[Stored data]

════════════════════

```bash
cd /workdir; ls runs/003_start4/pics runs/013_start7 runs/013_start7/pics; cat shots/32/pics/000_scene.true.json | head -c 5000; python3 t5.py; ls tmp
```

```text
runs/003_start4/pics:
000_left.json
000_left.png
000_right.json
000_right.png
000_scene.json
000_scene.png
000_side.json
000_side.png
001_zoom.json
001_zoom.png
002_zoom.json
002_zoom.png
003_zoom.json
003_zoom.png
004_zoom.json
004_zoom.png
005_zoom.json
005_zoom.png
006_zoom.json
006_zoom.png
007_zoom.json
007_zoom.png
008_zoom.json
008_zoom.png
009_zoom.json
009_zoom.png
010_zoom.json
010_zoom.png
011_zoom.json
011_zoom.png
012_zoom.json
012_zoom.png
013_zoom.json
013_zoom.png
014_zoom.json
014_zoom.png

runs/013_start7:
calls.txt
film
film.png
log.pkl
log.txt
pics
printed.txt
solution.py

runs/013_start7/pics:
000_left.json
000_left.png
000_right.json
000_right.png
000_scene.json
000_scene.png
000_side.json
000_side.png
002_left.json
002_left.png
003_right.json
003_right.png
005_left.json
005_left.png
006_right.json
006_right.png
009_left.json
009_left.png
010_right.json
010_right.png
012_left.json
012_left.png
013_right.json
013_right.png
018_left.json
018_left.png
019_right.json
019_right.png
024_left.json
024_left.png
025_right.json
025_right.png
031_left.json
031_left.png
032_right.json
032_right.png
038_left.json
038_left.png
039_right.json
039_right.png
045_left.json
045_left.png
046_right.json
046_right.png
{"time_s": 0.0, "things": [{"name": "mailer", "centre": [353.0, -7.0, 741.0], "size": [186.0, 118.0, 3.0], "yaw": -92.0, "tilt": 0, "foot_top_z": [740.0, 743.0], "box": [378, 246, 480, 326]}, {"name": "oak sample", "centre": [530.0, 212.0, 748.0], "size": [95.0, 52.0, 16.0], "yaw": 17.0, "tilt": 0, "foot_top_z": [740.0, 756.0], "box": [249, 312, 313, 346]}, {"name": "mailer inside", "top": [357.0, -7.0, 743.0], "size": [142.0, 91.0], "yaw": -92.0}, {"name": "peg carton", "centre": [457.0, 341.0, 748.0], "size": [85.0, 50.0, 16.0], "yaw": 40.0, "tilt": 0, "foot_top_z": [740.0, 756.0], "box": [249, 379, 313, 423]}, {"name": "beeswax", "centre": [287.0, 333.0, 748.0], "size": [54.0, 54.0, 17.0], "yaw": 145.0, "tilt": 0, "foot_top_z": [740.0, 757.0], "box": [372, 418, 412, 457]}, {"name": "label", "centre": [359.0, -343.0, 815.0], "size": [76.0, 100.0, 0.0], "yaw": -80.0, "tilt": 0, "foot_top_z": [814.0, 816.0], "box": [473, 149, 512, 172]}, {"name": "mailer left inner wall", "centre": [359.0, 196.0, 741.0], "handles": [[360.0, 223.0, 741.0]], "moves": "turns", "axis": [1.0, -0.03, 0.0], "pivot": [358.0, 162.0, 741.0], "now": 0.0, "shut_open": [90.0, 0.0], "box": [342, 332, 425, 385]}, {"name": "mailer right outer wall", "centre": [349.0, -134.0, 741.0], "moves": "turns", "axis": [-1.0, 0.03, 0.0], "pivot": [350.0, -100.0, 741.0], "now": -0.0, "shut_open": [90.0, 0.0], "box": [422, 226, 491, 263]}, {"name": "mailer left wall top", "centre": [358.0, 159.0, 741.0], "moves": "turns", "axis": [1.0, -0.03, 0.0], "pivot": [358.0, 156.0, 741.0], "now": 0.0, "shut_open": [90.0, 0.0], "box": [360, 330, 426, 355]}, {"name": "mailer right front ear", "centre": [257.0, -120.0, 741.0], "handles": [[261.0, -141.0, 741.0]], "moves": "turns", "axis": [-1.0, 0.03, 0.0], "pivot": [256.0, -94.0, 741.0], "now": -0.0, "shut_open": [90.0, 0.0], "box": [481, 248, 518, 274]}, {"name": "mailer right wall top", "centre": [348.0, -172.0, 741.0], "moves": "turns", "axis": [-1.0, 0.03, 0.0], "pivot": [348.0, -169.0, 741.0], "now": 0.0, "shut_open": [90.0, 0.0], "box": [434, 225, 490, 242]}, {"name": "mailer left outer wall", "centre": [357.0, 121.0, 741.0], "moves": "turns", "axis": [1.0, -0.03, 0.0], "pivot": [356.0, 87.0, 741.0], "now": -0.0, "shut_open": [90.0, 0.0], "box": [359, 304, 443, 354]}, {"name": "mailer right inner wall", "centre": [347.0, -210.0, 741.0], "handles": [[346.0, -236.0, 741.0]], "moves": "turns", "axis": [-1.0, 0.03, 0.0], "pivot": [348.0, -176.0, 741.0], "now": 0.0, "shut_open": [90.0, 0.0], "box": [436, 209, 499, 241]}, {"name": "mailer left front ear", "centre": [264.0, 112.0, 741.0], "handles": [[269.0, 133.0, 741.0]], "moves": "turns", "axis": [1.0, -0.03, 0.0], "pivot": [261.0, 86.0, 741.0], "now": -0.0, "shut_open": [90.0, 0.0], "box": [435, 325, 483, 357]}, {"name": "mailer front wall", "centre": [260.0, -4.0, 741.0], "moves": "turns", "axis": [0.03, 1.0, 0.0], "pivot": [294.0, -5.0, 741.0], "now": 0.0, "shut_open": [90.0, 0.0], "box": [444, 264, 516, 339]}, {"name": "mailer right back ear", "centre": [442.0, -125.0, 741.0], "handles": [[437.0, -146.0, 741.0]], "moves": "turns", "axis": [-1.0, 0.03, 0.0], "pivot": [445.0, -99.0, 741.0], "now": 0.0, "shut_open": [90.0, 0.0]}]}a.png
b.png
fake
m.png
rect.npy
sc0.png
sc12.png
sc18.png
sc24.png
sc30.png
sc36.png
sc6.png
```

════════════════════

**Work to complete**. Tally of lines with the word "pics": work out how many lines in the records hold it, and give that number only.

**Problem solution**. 4